Abb. 22.4 Das Zahnradmodell des Stillens (BFGM) (Wiedergabe mit freundlicher Genehmigung von Pérez-Escamilla, et al. [13]).

Das BFGM veranschaulicht, dass mehrere wichtige „Zahnräder“ – wie bei einem gut geschmierten Getriebe – synchron und koordiniert ineinandergreifen müssen, damit auch nach dem Scaling-up Schutz, Förderung und Unterstützung des Stillens effektiv gewährleistet bleiben. Es bedarf einer evidenzbasierten Anwaltschaft, um für den nötigen politischen Willen zu sorgen, Gesetze und Richtlinien zu erlassen, die das Stillen auf klinischer Ebene und innerhalb des Gemeinwesens schützen, fördern und unterstützen. Diese Achse aus Politik und Richtlinien wiederum treibt die Allokation der finanziellen und sonstigen Ressourcen an, die für die Personalentwicklung, Programmumsetzung und Werbung benötigt werden. Forschung und Evaluation sind erforderlich, um das für die Zielsetzung und systemweites Feedback erforderliche Zahnrad „Koordination“ des dezentralen Programms am Laufen zu halten.
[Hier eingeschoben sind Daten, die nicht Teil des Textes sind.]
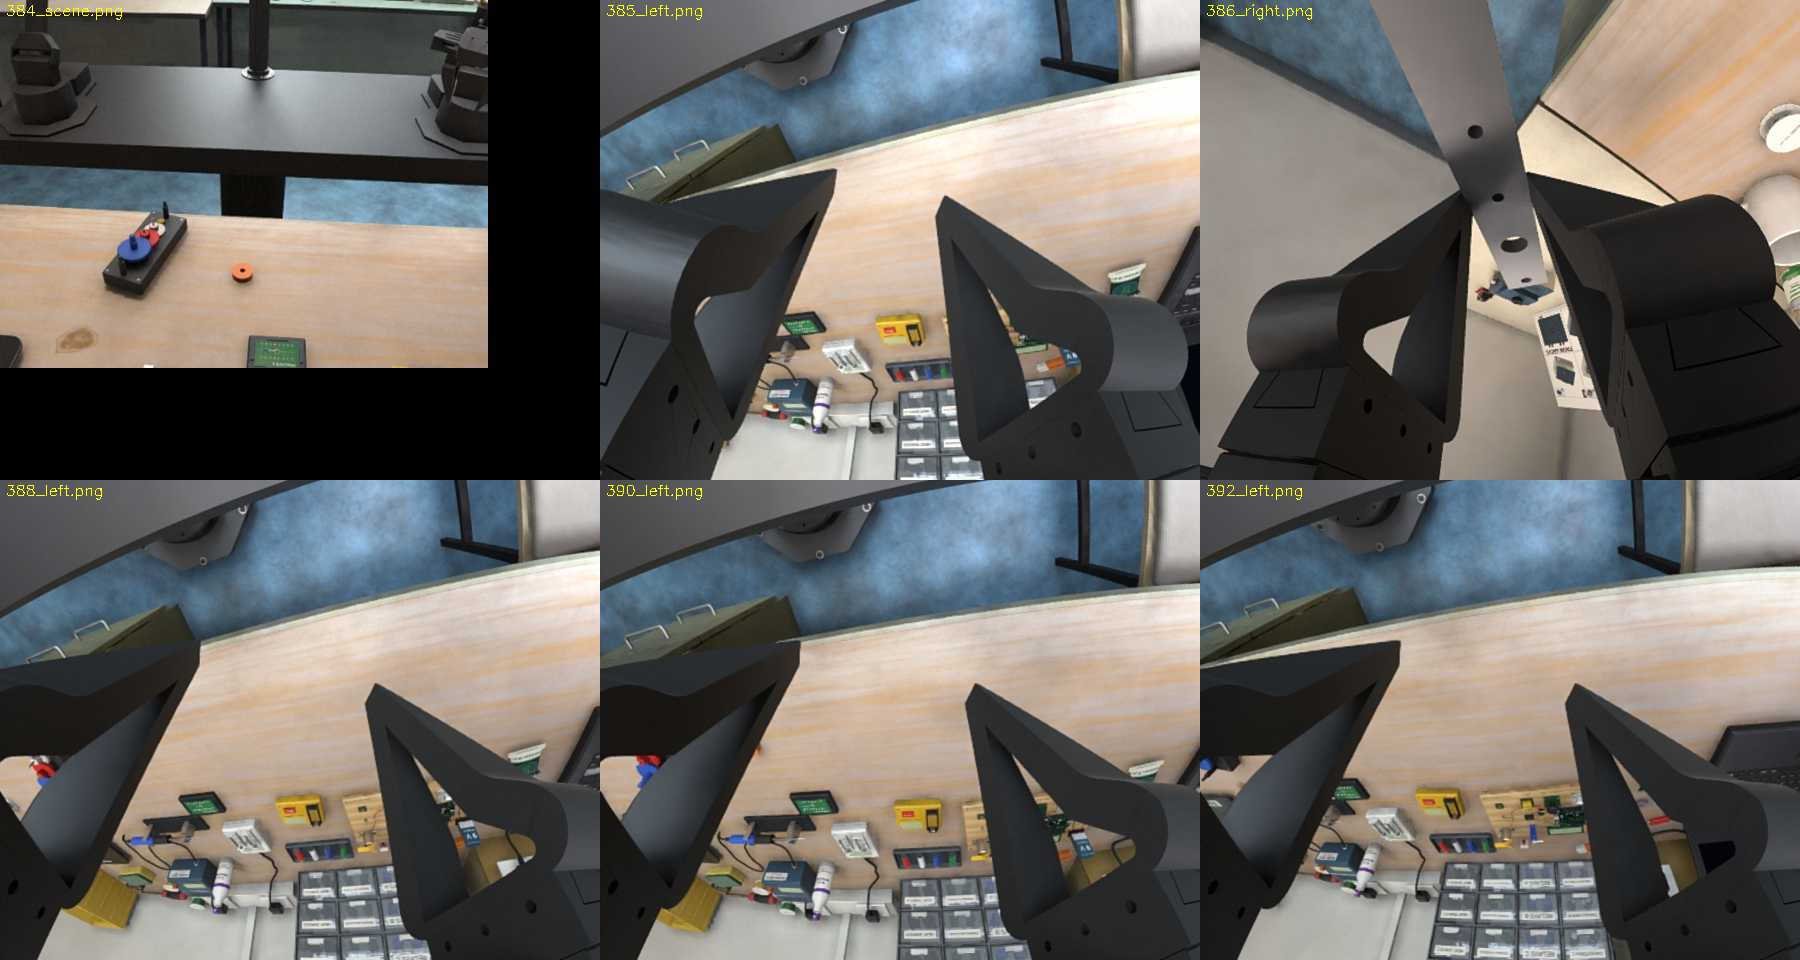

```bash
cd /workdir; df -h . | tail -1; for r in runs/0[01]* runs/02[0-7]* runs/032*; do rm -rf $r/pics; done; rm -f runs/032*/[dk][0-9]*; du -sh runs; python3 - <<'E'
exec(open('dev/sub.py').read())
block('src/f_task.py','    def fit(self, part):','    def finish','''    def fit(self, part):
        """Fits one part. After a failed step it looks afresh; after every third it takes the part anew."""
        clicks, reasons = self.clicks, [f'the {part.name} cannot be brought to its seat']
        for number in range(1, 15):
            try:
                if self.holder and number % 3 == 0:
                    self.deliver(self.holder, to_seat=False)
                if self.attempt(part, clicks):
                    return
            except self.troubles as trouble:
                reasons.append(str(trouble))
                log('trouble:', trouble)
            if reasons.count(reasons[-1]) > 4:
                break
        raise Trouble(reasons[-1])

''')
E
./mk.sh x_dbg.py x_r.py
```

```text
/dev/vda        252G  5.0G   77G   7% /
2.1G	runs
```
Das BFGM zeichnet sich durch eine hohe Konstruktvalidität aus und hat bereits dazu beigetragen, die Unterschiede in der Entwicklung der nationalen Stillraten zwischen Mexiko und Brasilien zu erklären (Abb. 22.5) [13].

Abb. 22.5

Abb. 22.5 Anwendung des Zahnradmodells des Stillens (BFGM) zur Erklärung der unterschiedlichen Stillraten in Brasilien und Mexiko (Wiedergabe mit freundlicher Genehmigung von Pérez-Escamilla, et al. [13]).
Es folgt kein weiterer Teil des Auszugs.